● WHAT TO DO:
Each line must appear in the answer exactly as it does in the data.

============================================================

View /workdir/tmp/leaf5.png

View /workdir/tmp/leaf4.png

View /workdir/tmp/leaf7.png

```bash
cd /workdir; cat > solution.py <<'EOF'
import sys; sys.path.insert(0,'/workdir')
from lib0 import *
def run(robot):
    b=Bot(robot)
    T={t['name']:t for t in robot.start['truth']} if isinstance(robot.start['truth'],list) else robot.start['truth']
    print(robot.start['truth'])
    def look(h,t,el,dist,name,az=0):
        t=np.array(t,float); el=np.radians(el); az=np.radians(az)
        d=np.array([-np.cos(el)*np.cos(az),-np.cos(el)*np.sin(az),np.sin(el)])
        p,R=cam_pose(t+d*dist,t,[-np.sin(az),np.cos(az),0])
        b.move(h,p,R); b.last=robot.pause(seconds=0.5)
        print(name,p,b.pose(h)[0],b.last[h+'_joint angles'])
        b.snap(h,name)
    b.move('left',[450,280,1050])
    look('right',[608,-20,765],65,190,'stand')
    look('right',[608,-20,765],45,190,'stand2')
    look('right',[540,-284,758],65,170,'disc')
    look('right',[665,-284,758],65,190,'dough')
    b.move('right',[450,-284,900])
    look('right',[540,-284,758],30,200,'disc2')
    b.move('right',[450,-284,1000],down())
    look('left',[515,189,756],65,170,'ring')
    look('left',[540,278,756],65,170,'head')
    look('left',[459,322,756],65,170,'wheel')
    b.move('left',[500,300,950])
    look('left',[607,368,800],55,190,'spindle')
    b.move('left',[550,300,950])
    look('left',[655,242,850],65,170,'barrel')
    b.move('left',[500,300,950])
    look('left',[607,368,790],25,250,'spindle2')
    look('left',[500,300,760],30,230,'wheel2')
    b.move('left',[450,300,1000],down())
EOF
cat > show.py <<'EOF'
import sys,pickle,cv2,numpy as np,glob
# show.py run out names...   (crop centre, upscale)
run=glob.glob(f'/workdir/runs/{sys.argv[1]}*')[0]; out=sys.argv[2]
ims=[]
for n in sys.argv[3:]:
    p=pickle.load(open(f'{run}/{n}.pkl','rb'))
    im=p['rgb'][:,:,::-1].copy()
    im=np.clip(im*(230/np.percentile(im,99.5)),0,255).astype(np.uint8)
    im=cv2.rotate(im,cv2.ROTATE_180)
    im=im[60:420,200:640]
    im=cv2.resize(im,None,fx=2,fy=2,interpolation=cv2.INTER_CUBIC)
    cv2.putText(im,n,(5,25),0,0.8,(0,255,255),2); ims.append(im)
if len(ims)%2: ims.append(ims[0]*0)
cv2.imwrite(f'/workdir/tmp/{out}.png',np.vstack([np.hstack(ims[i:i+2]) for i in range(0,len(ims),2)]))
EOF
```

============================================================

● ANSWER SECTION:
View /workdir/tmp/leaf5.png

View /workdir/tmp/leaf4.png

View /workdir/tmp/leaf7.png

```bash
cd /workdir; cat > solution.py <<'EOF'
import sys; sys.path.insert(0,'/workdir')
from lib0 import *
def run(robot):
    b=Bot(robot)
    T={t['name']:t for t in robot.start['truth']} if isinstance(robot.start['truth'],list) else robot.start['truth']
    print(robot.start['truth'])
    def look(h,t,el,dist,name,az=0):
        t=np.array(t,float); el=np.radians(el); az=np.radians(az)
        d=np.array([-np.cos(el)*np.cos(az),-np.cos(el)*np.sin(az),np.sin(el)])
        p,R=cam_pose(t+d*dist,t,[-np.sin(az),np.cos(az),0])
        b.move(h,p,R); b.last=robot.pause(seconds=0.5)
        print(name,p,b.pose(h)[0],b.last[h+'_joint angles'])
        b.snap(h,name)
    b.move('left',[450,280,1050])
    look('right',[608,-20,765],65,190,'stand')
    look('right',[608,-20,765],45,190,'stand2')
    look('right',[540,-284,758],65,170,'disc')
    look('right',[665,-284,758],65,190,'dough')
    b.move('right',[450,-284,900])
    look('right',[540,-284,758],30,200,'disc2')
    b.move('right',[450,-284,1000],down())
    look('left',[515,189,756],65,170,'ring')
    look('left',[540,278,756],65,170,'head')
    look('left',[459,322,756],65,170,'wheel')
    b.move('left',[500,300,950])
    look('left',[607,368,800],55,190,'spindle')
    b.move('left',[550,300,950])
    look('left',[655,242,850],65,170,'barrel')
    b.move('left',[500,300,950])
    look('left',[607,368,790],25,250,'spindle2')
    look('left',[500,300,760],30,230,'wheel2')
    b.move('left',[450,300,1000],down())
EOF
cat > show.py <<'EOF'
import sys,pickle,cv2,numpy as np,glob
# show.py run out names...   (crop centre, upscale)
run=glob.glob(f'/workdir/runs/{sys.argv[1]}*')[0]; out=sys.argv[2]
ims=[]
for n in sys.argv[3:]:
    p=pickle.load(open(f'{run}/{n}.pkl','rb'))
    im=p['rgb'][:,:,::-1].copy()
    im=np.clip(im*(230/np.percentile(im,99.5)),0,255).astype(np.uint8)
    im=cv2.rotate(im,cv2.ROTATE_180)
    im=im[60:420,200:640]
    im=cv2.resize(im,None,fx=2,fy=2,interpolation=cv2.INTER_CUBIC)
    cv2.putText(im,n,(5,25),0,0.8,(0,255,255),2); ims.append(im)
if len(ims)%2: ims.append(ims[0]*0)
cv2.imwrite(f'/workdir/tmp/{out}.png',np.vstack([np.hstack(ims[i:i+2]) for i in range(0,len(ims),2)]))
EOF
```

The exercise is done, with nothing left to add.